Over the course of seven months, PWAP artists created nearly 16,000 works. But the program's influence stretched far beyond the walls of courthouses and post offices. Several dozen PWAP pieces went on to be displayed in the White House, and many others made their way to the offices of senators and cabinet members. And as part of the Civil Works Administration - a New Deal program that paid workers to build roads, playgrounds and schools - PWAP stressed that art is a valuable type of infrastructure in a modern democracy. This idea would form the foundation of future New Deal initiatives such as the Works Progress Administration's Federal Art Project, which helped launch the careers of key Abstract Expressionists such as Jackson Pollock and Mark Rothko.
Says Wagner: "Without PWAP, America could have lost a generation of artists, what turned out to be one of the greatest generations of American artists."
Depression-era dreams at Cinematheque
Though food and money were scarce in 1934, life didn't stand still. Quite the contrary, says UW Cinematheque's Jim Healy, who organized a "New Deal Cinema" series to complement the Chazen's art from the era.
Instead of choosing films about New Deal policies, Healy decided to project Depression-era fantasies on the Chazen's big screen. Upcoming screenings include The President Vanishes, William A. Wellman's ensemble drama about a president who stages his own kidnapping (March 14); Fashions of 1934, a musical comedy starring William Powell and Bette Davis (April 4); and King of the Hill, Steven Soderbergh's adaptation of A.E. Hotchner's coming-of-age memoir (April 25).
"Even though these are fantasies, they reflect a lot of the worries and interests of Depression-era America," Healy says.
He notes that 1931-1934 is one of his favorite periods in film history because movies were filled with life, not regulations.
"Early 1934 had the last flare-out of creative freedom before Hollywood started enforcing the production code," he explains.
Healy says the shift from silent films to talkies also erased some limitations.
"Glamour was less important in 1934 than in the silent era.

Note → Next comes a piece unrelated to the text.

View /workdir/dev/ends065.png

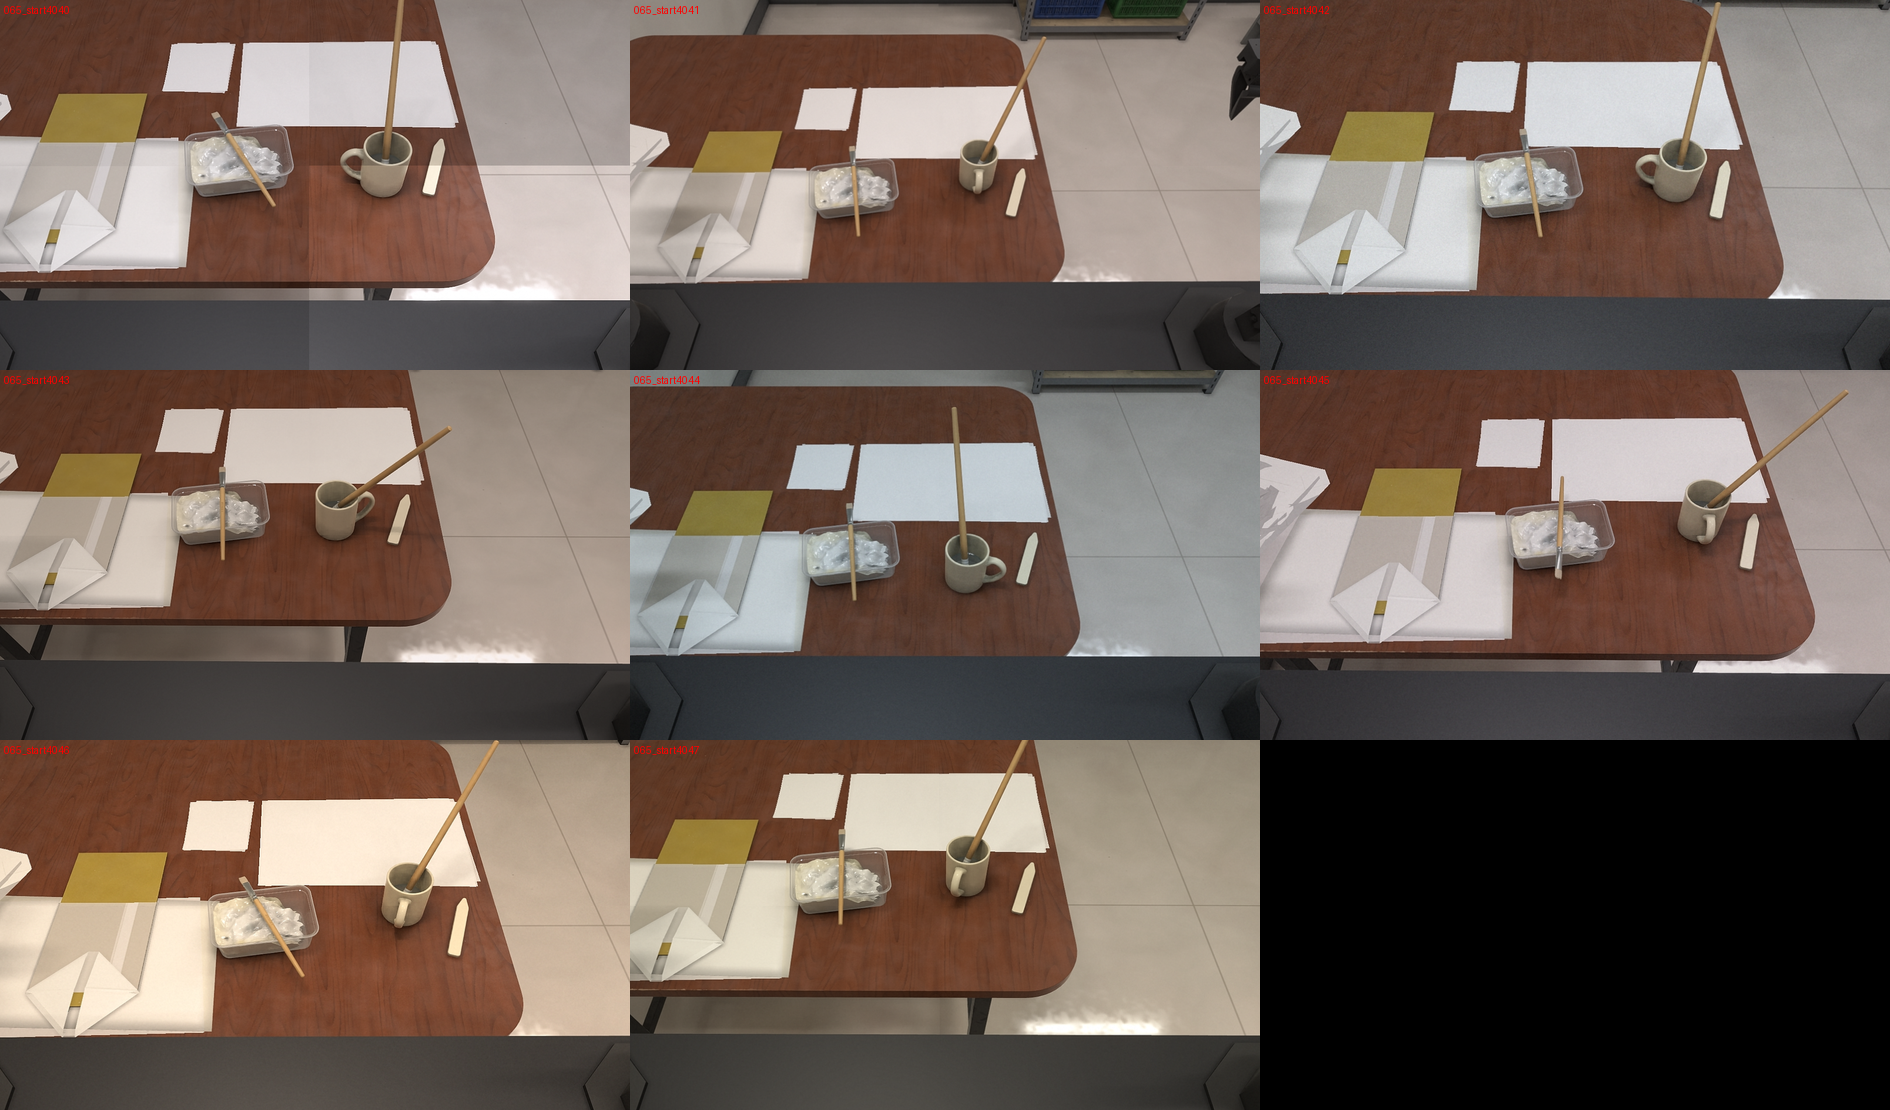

It wasn't just about what your face could project. It was also about physicality and your voice," he says. "William Powell and Bette Davis were offbeat looking, but you can't beat them for charisma."
The series' one contemporary film, 1993's King of the Hill, is perhaps the most poignant. A 12-year-old boy must fend for himself when his ill mother is sent to a sanitarium and his father accepts a job as a traveling salesman on the brink of 1934. Using his imagination as a guide, he seeks out work and friendships while facing grim realities such as illness and starvation.
"It's about this who kid creates wild stories about himself and how his experience of the Depression leads him to be this way," Healy says. "It's also about the creation of a present-day writer."